Viewed in a broad spectrum, the very notion of a global currency and global central bank seems to be authoritarian in its very nature, as it removes any vestiges of oversight and accountability away from the people of the world, and toward a small, increasingly interconnected group of international elites.
The $100 billion put aside for international development banks also looks good on paper. However, these institutions tend to fund massive infrastructural items in the developing world, for example power stations, where key high-price pieces of equipment such as turbines, are sourced from multinational companies of developed world. Thus unless the equipment costs are in some way underwritten or guaranteed by the relevant government, the real benefactors, at least in the short-term, are likely to be the international equipment contractors.
The IMF’s capability as indeed the right organization to be dispensing all this new money is to be seen. It is noteworthy that the IMF’s past performance has included an inflexible insistence on wide reaching free market reforms, which have very often damaged local business to the benefit of international companies and thus actually stalled home-grown economic development.
The good news is that at least the G-20 has displayed unanimity on its opposition to protectionism. There is also to be tighter regulations of banks and investment funds and a clampdown on most, but not all offshore financial centres. The initial indications that regulators will act in concert do not look good. Even as the G-20 summit was in progress, authorities in Washington loosened mark-to-market rules for American banks, enabling them to avoid the full impact of their toxic assets, one solution for which was noticeably missing in London.
The China Factor
China has displayed its willingness to take its place at the top table of global economic governance. The London summit was perhaps the moment when China finally emerged from its shell to assert its own interests in the economic realm of which it has become a central part. However, the final communiqué of Summit did not reflect this shift openly. Nevertheless, it was certainly evident in the discussions leading up to the actual summit and it was clearly present in the final result.

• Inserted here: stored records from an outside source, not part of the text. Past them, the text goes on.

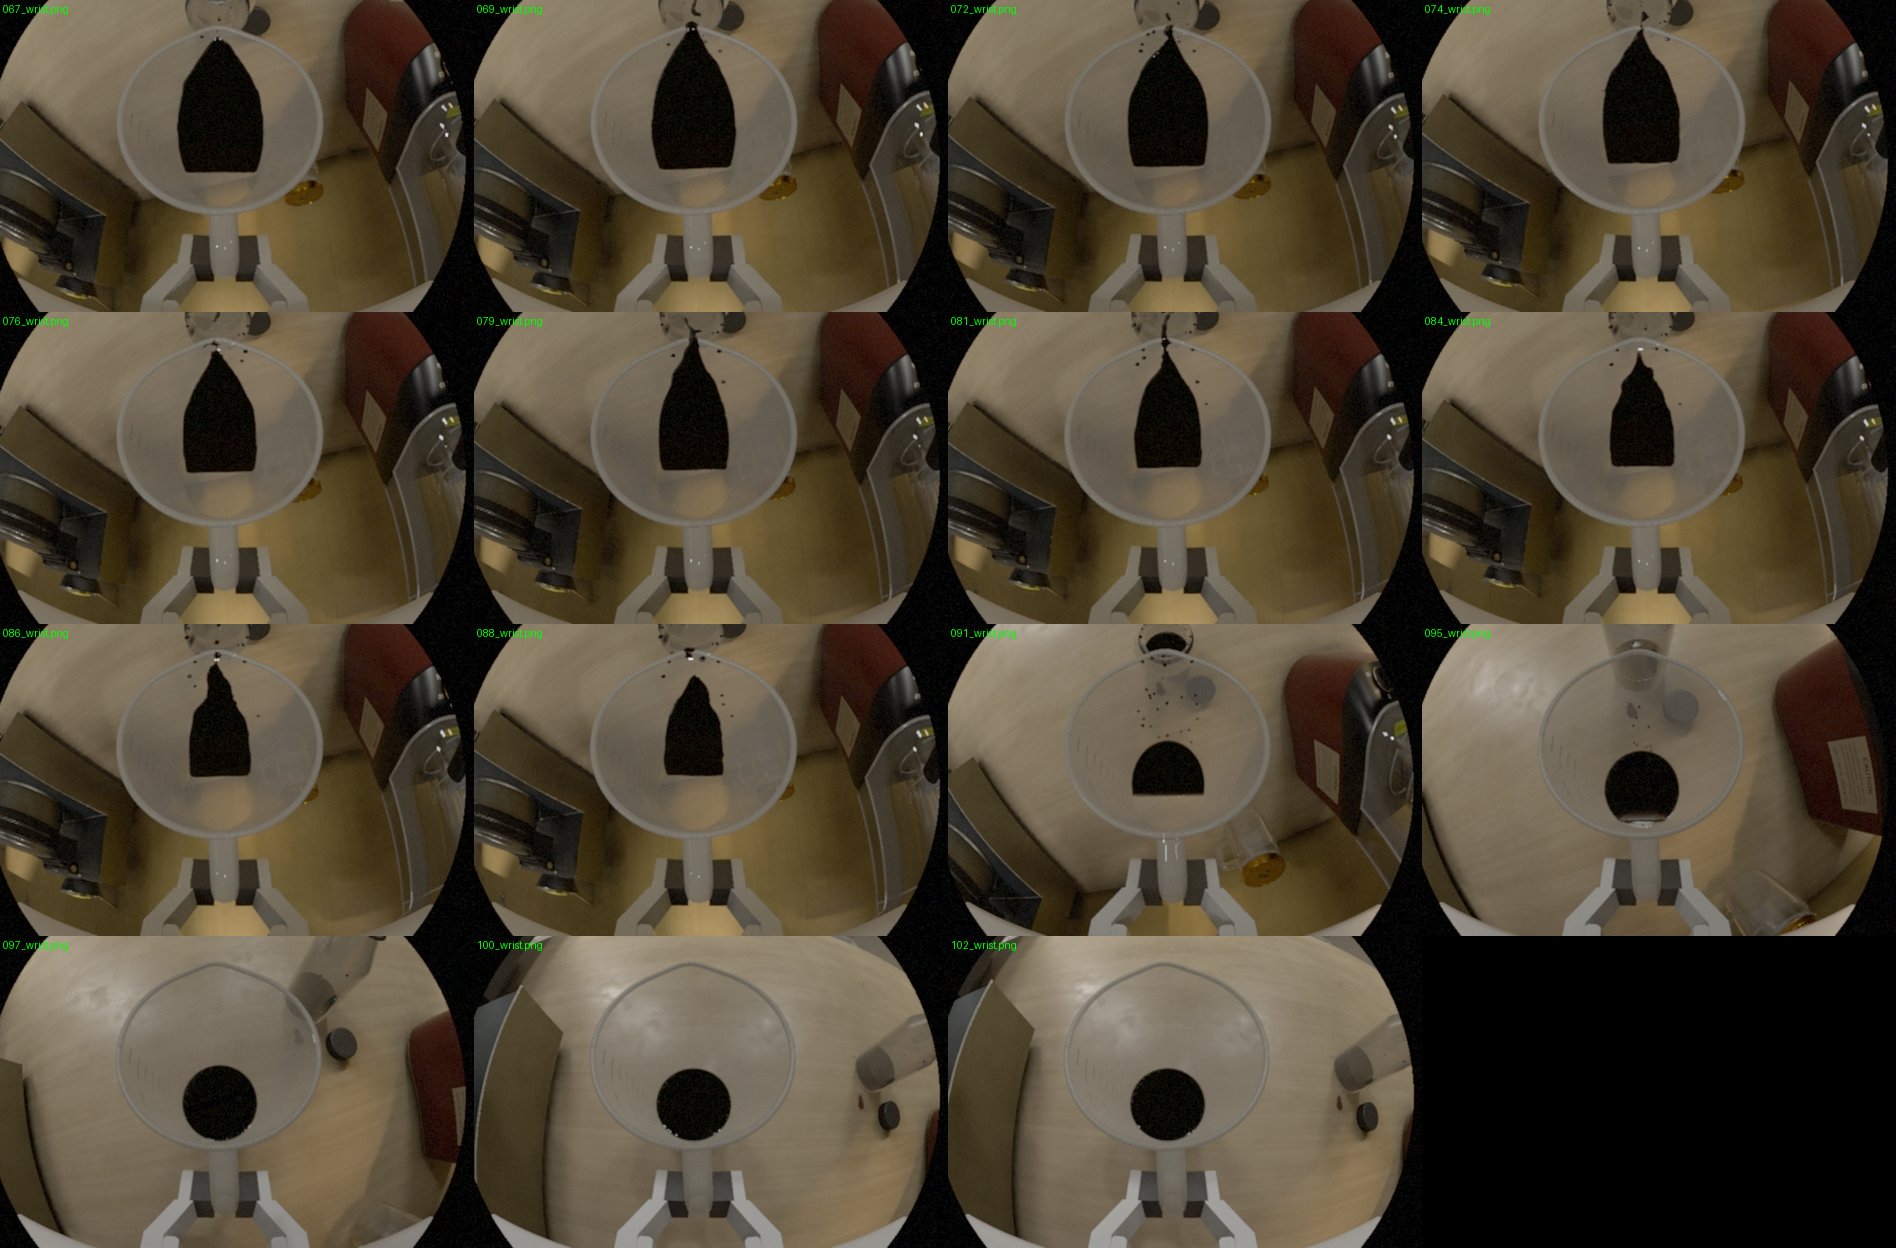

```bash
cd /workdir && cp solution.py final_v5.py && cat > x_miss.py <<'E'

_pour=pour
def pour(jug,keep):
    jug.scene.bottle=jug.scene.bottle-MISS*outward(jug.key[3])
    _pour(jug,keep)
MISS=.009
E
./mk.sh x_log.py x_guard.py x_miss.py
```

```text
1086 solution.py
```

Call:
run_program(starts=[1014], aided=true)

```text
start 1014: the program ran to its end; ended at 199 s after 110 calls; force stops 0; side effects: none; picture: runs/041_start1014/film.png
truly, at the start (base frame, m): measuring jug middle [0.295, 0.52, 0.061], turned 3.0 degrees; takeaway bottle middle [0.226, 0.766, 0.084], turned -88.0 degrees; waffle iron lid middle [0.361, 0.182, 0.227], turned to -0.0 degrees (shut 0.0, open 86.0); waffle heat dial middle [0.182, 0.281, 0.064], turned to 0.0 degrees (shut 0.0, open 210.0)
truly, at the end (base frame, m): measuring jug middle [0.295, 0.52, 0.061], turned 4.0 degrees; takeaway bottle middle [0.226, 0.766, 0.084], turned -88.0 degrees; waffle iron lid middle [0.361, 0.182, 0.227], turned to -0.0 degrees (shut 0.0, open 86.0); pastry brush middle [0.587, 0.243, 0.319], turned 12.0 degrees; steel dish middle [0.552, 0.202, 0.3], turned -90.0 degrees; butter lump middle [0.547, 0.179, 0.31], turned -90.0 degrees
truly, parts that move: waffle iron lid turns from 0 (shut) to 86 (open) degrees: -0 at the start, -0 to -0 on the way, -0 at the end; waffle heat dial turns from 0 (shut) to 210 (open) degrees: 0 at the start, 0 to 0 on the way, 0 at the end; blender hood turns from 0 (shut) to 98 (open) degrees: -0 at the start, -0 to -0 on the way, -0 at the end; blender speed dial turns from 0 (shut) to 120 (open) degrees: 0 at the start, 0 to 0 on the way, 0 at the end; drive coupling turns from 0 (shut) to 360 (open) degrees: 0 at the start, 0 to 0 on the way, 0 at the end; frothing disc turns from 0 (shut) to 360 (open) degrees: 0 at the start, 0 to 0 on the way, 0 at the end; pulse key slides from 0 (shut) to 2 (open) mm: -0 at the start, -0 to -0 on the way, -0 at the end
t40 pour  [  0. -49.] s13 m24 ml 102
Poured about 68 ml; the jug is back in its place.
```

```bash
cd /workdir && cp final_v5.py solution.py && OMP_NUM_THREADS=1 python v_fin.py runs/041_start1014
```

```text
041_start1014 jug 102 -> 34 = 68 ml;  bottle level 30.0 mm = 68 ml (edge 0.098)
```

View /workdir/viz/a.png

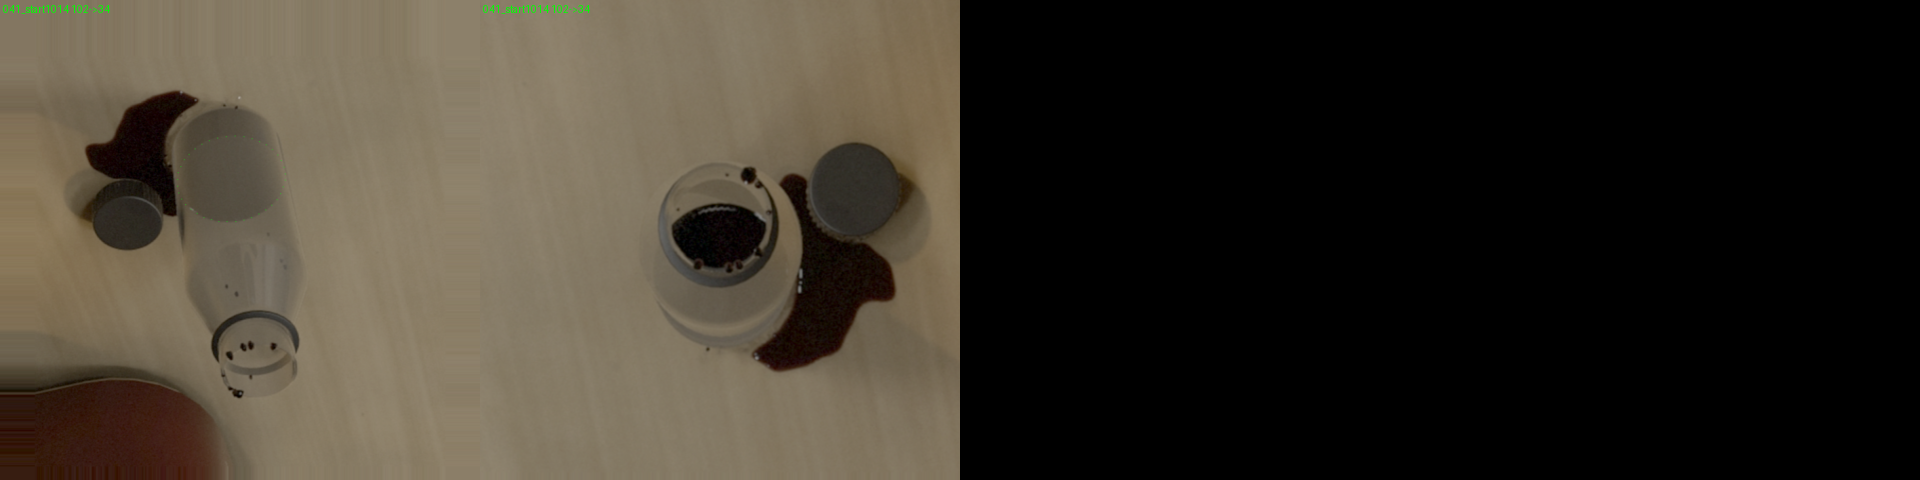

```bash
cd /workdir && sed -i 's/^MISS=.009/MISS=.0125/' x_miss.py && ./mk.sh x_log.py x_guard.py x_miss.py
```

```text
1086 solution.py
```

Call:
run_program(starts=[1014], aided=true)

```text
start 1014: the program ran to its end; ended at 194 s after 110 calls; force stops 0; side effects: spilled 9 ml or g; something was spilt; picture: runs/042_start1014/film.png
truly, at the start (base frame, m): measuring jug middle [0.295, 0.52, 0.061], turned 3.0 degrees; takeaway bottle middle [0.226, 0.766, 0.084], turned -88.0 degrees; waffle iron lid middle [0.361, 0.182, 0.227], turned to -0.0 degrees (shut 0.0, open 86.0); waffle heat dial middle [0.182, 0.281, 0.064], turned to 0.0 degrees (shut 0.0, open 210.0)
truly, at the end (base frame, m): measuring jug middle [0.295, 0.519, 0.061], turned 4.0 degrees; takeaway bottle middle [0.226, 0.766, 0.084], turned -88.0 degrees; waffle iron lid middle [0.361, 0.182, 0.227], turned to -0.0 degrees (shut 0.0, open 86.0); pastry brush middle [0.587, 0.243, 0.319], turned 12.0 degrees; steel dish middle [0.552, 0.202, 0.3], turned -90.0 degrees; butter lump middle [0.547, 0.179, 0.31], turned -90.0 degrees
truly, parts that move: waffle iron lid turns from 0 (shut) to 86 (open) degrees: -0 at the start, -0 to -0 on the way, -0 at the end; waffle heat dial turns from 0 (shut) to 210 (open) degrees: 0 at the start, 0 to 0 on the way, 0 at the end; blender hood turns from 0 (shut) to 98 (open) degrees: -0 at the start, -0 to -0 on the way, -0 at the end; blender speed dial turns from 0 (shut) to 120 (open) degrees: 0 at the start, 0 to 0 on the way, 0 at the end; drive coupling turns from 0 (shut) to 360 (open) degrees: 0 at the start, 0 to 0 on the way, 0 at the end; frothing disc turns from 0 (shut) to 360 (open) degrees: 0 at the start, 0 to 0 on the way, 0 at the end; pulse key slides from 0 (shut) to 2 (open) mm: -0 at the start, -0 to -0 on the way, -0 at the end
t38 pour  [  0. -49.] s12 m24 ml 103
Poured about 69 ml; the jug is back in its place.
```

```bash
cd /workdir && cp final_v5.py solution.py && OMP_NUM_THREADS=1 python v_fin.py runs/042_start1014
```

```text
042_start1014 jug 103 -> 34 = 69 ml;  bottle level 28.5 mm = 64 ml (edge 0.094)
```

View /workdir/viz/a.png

China’s biggest success was the announcement that, from now on, the heads of the IMF and the World Bank will be chosen on merit instead of being the exclusive privilege of the US and Europe as at present. It has been something that China, along with India, Brazil and other emerging economies have long pressed for. Now they have it. Moreover, while the G-20 was not in a position to reform IMF voting rights itself, the British Prime Minister Gordon Brown did assure China and the others that the institution would soon set about implementing the reform.
In exchange, China has agreed to put in $40 billion of additional funds into the IMF’s coffers to help the poor and the victims of recession. It was less than some had hoped. And it is less than the $100 billion being committed by the European Union and Japan. But it gives some idea of the relative weighting that China may, in time, achieve in the fund. But the biggest change is the extent of China’s participation in international affairs and its willingness to see transnational institutions play such a part in the new world order.
Not that China does not have its own views, quite distinct from others, only two weeks ago, its central bank chief published a paper urging the creation of a new world reserve currency by expanding the IMF’s special drawing rights, a development clearly aimed at lessening the world, and China’s, dependence on the U.S. dollar.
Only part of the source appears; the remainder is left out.